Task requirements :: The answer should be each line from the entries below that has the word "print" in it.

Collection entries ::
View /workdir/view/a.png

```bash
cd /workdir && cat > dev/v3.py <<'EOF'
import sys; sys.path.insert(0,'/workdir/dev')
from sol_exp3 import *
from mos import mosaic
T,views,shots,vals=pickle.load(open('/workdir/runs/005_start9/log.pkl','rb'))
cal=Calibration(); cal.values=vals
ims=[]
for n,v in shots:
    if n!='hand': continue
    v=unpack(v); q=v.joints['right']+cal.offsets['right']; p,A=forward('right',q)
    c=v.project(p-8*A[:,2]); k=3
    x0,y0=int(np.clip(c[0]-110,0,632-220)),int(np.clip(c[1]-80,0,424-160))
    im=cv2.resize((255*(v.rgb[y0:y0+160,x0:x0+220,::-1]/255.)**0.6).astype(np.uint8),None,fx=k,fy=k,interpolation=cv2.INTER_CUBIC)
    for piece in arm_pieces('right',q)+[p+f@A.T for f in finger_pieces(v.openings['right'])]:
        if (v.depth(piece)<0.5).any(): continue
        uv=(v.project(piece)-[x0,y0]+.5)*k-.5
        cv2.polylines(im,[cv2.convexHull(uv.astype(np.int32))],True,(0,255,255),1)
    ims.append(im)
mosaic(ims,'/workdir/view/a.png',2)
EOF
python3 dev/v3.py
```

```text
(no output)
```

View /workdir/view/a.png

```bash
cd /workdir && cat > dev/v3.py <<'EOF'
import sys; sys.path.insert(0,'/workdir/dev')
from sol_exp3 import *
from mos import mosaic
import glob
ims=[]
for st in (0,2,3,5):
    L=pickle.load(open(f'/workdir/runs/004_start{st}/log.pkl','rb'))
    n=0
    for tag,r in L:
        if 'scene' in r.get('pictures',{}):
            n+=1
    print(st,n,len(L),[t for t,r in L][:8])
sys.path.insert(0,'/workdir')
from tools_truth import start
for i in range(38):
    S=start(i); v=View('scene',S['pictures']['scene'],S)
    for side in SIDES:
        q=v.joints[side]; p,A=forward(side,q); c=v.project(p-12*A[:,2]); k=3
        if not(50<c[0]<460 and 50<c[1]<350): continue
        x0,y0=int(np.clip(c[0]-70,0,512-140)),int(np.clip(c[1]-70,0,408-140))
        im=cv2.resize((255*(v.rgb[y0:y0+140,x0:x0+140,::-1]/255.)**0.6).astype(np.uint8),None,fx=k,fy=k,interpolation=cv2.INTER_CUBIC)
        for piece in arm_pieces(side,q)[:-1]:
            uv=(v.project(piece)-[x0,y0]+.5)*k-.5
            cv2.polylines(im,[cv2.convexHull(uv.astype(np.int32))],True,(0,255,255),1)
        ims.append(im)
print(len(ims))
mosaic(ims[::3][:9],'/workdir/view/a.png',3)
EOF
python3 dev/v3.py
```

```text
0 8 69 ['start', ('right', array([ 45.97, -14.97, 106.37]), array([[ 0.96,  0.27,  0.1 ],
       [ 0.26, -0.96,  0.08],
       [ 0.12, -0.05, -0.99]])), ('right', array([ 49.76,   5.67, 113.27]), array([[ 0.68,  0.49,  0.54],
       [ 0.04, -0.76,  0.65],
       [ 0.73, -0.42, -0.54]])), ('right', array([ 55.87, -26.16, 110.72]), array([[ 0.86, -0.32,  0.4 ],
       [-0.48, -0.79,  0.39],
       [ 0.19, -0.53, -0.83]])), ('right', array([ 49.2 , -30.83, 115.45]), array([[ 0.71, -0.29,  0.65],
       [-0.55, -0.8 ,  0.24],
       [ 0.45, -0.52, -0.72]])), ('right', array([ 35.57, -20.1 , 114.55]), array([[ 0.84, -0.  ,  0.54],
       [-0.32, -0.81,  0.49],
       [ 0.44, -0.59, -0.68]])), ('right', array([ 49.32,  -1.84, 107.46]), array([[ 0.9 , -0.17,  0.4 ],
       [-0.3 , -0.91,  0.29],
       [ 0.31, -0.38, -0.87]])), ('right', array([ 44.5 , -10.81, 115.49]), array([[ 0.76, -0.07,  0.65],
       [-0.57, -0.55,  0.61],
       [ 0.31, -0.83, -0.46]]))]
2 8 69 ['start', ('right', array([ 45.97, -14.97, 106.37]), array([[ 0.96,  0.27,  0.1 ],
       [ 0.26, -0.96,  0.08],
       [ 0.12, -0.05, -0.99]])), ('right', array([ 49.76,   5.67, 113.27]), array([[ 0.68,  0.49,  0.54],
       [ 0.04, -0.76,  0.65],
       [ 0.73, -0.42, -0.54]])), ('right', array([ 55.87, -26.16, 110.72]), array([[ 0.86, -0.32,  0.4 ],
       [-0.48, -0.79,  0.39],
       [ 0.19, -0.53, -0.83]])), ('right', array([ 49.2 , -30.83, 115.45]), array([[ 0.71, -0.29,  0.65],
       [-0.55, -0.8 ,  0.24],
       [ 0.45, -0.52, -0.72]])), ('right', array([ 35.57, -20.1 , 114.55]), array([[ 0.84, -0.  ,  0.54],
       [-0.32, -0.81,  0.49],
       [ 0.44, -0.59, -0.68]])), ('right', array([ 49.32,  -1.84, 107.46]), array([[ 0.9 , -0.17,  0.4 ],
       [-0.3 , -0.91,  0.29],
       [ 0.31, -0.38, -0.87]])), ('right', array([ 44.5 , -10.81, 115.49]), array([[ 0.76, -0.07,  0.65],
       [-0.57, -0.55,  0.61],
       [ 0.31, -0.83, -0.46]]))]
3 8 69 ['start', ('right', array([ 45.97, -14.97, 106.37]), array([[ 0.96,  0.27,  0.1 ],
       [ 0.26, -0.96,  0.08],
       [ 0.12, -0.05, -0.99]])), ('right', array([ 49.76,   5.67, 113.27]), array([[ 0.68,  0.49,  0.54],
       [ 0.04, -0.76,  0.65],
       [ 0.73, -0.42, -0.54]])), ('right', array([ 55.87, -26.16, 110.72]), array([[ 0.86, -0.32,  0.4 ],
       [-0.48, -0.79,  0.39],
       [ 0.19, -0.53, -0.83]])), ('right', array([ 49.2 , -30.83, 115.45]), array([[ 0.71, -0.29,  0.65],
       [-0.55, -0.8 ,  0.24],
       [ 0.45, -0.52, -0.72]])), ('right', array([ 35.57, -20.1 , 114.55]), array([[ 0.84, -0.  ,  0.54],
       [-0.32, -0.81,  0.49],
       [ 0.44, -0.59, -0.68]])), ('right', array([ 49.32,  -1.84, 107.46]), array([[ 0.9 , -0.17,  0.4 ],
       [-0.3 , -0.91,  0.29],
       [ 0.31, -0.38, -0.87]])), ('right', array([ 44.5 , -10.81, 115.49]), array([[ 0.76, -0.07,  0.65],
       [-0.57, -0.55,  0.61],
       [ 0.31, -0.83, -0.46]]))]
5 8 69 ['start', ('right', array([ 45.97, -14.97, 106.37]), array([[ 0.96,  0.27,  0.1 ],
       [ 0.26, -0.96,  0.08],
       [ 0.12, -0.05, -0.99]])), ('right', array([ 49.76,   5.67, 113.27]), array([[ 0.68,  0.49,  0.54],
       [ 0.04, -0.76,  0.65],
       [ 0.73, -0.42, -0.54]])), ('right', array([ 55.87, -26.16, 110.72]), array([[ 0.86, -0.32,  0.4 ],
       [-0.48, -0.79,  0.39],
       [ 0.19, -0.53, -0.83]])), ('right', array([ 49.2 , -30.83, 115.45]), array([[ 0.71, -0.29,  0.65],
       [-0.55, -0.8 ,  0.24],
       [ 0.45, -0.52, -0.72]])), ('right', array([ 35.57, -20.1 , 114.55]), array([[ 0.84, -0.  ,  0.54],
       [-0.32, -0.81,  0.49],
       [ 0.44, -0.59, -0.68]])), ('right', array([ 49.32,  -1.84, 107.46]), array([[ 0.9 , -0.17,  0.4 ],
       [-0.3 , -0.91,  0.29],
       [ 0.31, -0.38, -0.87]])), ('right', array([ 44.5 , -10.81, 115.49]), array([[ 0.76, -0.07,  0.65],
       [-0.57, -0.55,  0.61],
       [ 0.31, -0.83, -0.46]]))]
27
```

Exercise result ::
    print(st,n,len(L),[t for t,r in L][:8])
print(len(ims))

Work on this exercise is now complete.